As noted above, collective action problems require exercises of collective agency for their solution. If we make bank fiduciaries the collective agents in question, we cease to treat then as bank fiduciaries, and convert them instead into public fiduciaries. That might not be a bad thing—indeed, it might even make sense to include certain forthrightly public fiduciaries on bank (and other corporate?) boards. But we should not kid ourselves that this is a matter of forcing fiduciaries to “behave better”—or to act in closer conformity to their current fiduciary obligations to their firms. That misidentifies the problem, which is structural rather than behavioral.

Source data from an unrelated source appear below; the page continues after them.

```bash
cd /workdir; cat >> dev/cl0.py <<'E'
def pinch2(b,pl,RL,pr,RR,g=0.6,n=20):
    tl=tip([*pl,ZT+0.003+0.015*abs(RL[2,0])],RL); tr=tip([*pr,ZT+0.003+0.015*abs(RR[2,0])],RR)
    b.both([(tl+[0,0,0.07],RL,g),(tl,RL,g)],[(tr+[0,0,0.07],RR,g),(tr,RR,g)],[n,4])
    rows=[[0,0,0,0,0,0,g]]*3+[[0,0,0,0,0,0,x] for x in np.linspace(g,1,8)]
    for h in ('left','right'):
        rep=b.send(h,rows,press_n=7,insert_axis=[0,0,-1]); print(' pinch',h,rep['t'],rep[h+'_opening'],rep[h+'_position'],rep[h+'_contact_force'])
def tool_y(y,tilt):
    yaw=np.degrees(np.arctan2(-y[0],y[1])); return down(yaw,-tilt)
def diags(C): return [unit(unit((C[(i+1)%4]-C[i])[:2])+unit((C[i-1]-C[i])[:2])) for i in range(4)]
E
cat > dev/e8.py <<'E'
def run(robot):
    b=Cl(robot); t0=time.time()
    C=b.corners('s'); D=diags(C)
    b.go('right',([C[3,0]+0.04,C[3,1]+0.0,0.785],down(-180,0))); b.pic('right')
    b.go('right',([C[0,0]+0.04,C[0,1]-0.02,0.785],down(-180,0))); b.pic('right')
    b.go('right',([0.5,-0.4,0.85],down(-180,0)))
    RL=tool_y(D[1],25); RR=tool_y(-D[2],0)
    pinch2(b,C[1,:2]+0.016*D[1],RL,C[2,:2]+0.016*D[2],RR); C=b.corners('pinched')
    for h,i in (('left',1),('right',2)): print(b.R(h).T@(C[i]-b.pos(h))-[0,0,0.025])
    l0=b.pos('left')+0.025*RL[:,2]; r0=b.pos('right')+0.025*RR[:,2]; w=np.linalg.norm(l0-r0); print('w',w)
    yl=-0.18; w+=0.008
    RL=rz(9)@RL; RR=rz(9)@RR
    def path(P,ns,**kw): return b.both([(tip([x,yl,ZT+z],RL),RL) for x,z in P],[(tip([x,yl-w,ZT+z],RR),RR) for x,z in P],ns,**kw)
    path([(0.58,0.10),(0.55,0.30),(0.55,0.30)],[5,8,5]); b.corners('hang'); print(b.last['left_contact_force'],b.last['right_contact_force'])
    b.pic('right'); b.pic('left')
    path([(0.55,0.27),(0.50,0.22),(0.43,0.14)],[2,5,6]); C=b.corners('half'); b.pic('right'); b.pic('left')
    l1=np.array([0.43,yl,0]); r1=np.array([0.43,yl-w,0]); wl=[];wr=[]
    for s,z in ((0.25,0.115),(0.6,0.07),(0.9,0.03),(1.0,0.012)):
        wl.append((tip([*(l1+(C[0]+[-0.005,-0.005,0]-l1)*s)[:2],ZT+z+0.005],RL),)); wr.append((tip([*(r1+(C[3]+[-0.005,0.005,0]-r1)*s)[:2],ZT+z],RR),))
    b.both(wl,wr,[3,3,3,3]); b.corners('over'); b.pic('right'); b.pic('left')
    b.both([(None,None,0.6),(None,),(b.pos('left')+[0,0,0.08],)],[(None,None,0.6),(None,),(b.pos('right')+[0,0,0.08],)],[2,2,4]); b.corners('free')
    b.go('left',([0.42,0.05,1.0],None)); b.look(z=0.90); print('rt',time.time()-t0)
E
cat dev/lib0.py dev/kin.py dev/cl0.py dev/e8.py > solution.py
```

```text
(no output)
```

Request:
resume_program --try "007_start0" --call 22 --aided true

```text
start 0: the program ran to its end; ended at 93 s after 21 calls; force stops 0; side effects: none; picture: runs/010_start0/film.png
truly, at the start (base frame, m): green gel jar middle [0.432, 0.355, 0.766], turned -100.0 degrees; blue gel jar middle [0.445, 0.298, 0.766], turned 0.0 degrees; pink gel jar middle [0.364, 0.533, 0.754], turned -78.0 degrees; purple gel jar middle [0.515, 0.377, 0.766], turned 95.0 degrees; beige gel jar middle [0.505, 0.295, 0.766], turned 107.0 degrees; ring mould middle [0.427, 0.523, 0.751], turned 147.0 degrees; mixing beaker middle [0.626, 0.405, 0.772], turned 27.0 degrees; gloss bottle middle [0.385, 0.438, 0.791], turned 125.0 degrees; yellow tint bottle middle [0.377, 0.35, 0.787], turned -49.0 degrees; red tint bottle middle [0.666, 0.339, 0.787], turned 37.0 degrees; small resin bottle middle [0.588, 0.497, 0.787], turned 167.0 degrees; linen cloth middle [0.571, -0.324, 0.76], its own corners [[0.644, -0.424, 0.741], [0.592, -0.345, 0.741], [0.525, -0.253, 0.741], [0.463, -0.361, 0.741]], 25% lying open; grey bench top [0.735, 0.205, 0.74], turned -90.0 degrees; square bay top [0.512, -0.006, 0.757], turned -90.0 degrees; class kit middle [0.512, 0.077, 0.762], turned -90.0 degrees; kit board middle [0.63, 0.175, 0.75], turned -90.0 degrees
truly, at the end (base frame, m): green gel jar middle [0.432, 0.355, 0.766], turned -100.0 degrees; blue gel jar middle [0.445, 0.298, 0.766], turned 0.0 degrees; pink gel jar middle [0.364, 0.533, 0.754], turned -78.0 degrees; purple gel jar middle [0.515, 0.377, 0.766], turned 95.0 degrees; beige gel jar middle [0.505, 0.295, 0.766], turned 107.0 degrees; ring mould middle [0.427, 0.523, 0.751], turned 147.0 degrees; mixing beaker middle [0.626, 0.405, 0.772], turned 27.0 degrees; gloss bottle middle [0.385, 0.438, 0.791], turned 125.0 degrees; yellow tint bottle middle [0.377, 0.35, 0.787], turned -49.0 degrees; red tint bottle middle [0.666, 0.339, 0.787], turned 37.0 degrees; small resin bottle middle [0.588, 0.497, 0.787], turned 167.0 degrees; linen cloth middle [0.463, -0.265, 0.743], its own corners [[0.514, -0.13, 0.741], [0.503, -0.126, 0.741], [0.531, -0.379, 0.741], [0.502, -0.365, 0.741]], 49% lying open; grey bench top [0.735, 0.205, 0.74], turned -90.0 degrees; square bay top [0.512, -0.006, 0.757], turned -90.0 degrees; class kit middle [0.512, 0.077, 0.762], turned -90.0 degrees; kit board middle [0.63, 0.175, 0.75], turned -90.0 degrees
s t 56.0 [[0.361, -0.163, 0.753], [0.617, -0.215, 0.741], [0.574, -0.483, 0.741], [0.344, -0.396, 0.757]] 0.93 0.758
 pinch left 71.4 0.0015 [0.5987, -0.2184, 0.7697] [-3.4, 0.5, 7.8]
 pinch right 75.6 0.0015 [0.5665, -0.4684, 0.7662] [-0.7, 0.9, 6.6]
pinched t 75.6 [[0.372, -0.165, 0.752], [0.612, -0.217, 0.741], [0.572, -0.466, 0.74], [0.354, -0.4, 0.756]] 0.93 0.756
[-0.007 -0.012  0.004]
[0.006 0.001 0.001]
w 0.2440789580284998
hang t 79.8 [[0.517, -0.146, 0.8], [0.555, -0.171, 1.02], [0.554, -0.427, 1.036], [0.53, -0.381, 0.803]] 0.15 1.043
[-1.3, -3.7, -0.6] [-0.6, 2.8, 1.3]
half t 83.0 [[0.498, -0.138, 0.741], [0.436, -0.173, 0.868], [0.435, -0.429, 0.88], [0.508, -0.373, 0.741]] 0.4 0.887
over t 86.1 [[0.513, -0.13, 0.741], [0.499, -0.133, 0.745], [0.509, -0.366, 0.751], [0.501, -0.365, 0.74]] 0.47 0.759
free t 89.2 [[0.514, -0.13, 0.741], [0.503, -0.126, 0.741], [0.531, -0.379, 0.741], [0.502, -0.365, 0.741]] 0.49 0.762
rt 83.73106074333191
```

There is, moreover, a better and far more familiar way: we authorize a collective agent to oversee the system as a whole, and that agent then promulgates rules that render it no longer even individually rational to participate in hyperinflationary markets. This it does by raising borrowing costs, taxing-away gains, or both, with a view to closing the spread that prompts bubble participation in the first place.

We have a name for these agents and the rules that they promulgate. We call them regulators and regulations. What is needed is good macroprudential regulation by good systemic risk-regulators. If we want to place some of them on bank boards—as we now place examiners in banks—all well and good. But then they are our fiduciaries, not the banks’. And the main event will remain overhead—with the regulatory agencies for which the new public board-members work.